Pitching and defense wins championships. Well, that’s the mantra. So with the A’s already bolstering one of the game’s best pitching staffs, defense was next on the offseason checklist. Craig Gentry was acquired from the Texas Rangers in exchange for outfielder Michael Choice. Gentry is coming off a year where he hit .280 with 24 stolen bases. He is not only regarded as one of the game’s best defensive outfielders, but he also hits left-handed pitching to the tune of a career average of .288. He could platoon with Josh Reddick in right field and fill in when Coco takes a day off. Choice was going to be a fixture in the outfield for years to come, however, the A’s are in win now mode.

The green and gold kept wheeling and dealing by trading Eli Manning‘s backup at Ole Miss (Seth Smith) to the San Diego Padres for premiere setup man Luke Gregerson.

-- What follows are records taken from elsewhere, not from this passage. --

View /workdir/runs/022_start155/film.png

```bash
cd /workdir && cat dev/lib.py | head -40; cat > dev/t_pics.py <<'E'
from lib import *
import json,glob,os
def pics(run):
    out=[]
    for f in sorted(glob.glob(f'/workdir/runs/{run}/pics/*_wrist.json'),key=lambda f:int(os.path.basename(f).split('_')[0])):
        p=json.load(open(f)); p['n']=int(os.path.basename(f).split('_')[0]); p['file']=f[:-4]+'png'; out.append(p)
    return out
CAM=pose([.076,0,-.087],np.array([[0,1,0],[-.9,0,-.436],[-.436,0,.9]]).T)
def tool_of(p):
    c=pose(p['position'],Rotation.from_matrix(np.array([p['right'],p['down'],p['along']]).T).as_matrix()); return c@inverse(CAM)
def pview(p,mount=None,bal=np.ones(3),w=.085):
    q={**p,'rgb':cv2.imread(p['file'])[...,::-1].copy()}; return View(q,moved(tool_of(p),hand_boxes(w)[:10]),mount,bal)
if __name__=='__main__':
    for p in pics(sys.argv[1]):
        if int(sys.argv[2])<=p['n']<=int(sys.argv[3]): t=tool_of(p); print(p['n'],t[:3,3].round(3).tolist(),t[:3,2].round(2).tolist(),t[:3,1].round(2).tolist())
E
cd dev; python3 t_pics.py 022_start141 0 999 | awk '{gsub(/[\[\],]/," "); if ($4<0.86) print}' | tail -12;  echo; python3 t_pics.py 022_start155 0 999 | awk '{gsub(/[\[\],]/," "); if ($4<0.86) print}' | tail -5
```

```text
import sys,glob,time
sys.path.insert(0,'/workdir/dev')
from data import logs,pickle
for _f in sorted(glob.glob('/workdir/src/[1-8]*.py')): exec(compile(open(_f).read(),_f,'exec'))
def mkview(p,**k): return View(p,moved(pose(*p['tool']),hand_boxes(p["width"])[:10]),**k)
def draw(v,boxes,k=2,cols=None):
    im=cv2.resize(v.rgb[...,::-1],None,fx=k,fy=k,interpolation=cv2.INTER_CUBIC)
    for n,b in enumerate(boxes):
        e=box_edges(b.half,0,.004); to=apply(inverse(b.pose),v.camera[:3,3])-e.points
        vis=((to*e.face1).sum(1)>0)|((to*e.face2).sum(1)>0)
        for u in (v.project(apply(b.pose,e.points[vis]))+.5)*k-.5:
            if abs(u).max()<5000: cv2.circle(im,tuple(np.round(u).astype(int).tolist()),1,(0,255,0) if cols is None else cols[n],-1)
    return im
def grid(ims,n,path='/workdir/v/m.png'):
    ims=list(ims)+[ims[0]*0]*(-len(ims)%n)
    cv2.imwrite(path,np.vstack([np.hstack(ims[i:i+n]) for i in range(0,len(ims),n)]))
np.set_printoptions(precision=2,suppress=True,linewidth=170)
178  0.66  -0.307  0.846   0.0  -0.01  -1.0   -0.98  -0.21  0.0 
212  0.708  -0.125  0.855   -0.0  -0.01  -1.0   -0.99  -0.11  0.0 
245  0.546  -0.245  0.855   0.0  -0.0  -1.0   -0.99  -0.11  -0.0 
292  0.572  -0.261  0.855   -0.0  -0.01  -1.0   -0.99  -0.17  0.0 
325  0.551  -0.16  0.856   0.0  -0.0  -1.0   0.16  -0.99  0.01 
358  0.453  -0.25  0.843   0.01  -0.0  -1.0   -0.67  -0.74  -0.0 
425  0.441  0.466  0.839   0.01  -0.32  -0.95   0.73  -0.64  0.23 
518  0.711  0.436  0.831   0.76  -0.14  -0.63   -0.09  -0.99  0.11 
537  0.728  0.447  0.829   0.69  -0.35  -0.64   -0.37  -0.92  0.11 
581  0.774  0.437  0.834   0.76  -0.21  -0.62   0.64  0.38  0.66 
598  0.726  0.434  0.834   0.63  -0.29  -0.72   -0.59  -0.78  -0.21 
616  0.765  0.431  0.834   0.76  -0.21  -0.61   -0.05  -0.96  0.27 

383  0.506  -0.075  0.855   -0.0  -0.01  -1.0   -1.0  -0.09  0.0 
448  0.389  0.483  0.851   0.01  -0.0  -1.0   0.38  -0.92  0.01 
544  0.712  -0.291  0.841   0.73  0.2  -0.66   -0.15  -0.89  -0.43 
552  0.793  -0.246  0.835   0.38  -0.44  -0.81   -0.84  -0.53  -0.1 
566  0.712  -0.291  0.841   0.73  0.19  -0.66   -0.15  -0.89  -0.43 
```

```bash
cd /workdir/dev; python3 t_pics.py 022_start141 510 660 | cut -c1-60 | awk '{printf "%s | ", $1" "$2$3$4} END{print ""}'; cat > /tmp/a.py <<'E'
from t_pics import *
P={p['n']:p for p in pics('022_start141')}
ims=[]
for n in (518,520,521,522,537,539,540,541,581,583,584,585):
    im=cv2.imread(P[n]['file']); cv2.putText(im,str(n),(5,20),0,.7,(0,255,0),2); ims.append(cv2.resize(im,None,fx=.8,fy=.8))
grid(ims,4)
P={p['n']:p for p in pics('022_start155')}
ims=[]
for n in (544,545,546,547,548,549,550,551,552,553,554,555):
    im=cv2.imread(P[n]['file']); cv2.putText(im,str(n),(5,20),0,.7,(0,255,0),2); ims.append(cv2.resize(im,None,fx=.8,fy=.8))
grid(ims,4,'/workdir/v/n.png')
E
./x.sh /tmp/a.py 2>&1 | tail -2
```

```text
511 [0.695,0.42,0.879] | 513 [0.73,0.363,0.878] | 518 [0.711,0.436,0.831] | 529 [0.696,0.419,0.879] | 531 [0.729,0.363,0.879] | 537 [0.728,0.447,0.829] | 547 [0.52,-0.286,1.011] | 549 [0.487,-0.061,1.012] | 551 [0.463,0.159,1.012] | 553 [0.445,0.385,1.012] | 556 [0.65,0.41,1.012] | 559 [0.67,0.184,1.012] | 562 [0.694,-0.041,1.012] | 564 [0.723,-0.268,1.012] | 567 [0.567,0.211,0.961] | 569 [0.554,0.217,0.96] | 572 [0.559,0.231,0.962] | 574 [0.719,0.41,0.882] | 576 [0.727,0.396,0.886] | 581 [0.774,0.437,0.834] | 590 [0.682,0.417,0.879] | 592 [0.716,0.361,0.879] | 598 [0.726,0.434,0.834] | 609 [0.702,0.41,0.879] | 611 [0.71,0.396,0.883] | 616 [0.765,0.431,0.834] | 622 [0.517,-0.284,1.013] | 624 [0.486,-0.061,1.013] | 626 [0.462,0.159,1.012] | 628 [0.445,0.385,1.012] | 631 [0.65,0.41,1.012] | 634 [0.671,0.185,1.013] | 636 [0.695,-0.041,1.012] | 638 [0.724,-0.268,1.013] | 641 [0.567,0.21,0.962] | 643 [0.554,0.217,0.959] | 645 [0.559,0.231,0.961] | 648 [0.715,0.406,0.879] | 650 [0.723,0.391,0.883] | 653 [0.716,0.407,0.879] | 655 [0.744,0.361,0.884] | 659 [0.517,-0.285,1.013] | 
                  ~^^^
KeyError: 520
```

Gregerson, 29, will become a free agent after the year and had another strong season in the bullpen for the Padres. He capped the year off with a 2.71 ERA, and an 8.7 K/9 ratio. With the hard-throwing combination of Ryan Cook and Sean Doolittle, paired with Gregerson and Johnson, the A’s starters will only have to go five innings. Memo to the other 29 GMs in the league: If Billy Beane shows up on your caller ID, let it go right to voicemail.

Brett Anderson was supposed to be the ace of the A’s staff, when healthy that is. Will the rest of the league ever get to see the real Brett Anderson?  The A’s didn’t want to wait around. They shipped him and his $8 million option off to the Colorado Rockies for the fifth pick in the 2010 MLB Draft. Drew Pomeranz, 25, climbed the ranks of the prospect ladder only to fall on hard times. He struggled with the Rockies last year, posting a 6.23 ERA in eight games, four of those in which he started. However, the left-hander does own a 2.97 career ERA in the minor leagues. Maybe all he needs is a change of scenery. Going from the homer happy air of Coors Field to the spacious confines of the O.Co could do wonders for his career.

As for Anderson, Beane has a track record of trading pitchers at the right time. Look when he dealt away Rich Harden, Danny Haren, Joe Blanton, Mark Mulder and Trevor Cahill. Not one of those players ever duplicated the success that they had in Oakland.

Maybe Billy does know what he’s doing. They did make a movie about him.